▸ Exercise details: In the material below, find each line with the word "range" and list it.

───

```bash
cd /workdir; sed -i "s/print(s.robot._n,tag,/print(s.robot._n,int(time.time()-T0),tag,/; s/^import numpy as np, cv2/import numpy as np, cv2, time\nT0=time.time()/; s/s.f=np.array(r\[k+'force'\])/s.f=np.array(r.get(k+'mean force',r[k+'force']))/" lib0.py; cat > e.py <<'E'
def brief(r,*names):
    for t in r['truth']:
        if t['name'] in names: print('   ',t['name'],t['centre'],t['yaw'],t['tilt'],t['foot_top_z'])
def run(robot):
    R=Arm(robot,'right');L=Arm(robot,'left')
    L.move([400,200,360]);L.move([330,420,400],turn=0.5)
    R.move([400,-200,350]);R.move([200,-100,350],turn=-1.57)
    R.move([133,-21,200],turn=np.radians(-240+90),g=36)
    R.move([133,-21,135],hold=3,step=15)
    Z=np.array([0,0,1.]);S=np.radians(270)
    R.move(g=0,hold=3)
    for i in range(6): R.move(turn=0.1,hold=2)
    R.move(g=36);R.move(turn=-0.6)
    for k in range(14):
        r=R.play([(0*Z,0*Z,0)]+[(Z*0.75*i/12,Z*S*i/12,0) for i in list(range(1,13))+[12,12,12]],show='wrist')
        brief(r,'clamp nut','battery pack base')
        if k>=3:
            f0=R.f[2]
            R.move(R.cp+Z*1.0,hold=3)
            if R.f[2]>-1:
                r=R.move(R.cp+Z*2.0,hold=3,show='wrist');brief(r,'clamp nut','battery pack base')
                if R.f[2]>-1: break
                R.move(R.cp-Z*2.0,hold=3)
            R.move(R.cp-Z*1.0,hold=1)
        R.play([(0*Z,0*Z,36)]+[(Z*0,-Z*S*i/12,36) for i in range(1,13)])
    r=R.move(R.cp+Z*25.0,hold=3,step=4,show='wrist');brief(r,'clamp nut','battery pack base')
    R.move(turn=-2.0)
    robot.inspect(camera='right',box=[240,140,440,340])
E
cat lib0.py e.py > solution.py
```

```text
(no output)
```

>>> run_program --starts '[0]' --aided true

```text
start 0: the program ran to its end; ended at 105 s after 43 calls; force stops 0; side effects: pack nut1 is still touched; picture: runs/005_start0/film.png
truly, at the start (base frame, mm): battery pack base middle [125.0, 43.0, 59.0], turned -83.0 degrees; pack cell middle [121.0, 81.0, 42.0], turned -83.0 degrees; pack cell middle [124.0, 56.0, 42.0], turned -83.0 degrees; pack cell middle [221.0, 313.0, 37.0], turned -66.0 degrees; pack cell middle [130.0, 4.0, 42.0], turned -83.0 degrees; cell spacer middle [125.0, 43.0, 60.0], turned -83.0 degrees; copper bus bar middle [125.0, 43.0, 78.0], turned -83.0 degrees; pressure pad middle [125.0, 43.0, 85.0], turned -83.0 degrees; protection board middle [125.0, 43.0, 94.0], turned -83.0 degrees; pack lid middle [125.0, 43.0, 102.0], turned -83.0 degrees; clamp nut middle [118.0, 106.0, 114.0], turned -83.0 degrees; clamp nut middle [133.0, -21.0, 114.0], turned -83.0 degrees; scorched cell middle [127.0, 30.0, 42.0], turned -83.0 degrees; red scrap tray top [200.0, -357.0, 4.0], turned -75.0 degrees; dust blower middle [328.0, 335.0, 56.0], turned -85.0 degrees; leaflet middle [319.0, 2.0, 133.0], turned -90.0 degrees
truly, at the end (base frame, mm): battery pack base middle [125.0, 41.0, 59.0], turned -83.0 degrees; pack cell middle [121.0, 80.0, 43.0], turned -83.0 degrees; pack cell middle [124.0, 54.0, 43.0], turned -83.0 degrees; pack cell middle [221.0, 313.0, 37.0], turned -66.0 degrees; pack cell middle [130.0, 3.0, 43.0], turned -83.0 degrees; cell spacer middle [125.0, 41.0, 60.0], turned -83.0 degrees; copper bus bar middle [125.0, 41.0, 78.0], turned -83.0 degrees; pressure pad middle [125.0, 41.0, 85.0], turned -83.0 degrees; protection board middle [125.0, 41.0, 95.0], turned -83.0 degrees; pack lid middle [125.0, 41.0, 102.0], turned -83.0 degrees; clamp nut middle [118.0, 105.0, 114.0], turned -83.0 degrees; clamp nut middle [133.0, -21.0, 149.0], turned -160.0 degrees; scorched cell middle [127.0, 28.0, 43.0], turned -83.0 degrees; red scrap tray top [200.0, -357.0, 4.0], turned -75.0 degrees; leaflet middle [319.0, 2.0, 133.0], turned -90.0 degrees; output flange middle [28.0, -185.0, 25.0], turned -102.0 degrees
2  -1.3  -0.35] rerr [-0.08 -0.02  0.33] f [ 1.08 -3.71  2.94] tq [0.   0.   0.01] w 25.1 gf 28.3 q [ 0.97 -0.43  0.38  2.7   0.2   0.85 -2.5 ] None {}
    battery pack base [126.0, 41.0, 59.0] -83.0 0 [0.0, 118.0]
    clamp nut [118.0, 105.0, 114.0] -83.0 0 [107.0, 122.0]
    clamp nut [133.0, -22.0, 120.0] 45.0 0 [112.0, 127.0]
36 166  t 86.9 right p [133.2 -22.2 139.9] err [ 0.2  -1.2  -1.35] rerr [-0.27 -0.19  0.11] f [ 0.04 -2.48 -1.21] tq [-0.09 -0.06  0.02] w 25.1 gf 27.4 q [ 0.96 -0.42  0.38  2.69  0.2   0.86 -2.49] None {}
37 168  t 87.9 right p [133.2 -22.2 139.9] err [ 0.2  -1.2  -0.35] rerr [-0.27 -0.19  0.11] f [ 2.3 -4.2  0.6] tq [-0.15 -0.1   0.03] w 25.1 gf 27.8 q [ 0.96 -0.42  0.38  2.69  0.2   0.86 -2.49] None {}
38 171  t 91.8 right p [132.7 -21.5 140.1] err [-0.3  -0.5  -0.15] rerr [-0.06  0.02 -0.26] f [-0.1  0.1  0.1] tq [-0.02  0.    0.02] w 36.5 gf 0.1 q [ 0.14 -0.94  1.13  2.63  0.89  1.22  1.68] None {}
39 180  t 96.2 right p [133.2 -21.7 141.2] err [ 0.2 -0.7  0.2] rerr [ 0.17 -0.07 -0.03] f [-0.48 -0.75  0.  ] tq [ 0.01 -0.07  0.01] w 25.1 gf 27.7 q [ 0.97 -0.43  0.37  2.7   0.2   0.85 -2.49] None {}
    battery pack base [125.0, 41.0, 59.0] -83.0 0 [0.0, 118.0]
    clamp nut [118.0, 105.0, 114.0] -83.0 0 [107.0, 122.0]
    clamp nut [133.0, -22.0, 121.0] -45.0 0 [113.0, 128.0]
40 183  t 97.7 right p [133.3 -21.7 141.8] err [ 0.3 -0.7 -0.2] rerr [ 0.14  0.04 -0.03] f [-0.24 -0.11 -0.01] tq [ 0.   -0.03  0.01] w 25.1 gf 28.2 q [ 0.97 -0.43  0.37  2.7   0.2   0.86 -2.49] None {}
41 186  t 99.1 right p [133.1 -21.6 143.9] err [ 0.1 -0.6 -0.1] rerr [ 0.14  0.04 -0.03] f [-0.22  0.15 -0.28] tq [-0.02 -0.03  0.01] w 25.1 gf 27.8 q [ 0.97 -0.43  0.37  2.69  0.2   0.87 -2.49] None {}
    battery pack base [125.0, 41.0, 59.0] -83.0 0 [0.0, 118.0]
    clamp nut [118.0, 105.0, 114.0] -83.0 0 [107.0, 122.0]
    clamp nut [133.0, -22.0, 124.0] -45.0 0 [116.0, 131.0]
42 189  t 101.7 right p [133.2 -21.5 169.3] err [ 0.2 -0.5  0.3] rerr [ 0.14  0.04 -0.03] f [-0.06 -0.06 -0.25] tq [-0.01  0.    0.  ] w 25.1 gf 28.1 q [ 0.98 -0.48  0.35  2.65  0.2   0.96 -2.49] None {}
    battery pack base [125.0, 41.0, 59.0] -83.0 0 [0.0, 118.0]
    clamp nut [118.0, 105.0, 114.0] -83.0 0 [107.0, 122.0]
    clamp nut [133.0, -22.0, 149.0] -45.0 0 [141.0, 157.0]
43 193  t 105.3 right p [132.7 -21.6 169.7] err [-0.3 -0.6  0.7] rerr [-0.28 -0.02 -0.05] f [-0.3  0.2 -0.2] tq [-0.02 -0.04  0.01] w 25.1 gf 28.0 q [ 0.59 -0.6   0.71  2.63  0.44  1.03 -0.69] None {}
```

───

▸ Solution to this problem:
    for i in range(6): R.move(turn=0.1,hold=2)
    for k in range(14):
        r=R.play([(0*Z,0*Z,0)]+[(Z*0.75*i/12,Z*S*i/12,0) for i in list(range(1,13))+[12,12,12]],show='wrist')
        R.play([(0*Z,0*Z,36)]+[(Z*0,-Z*S*i/12,36) for i in range(1,13)])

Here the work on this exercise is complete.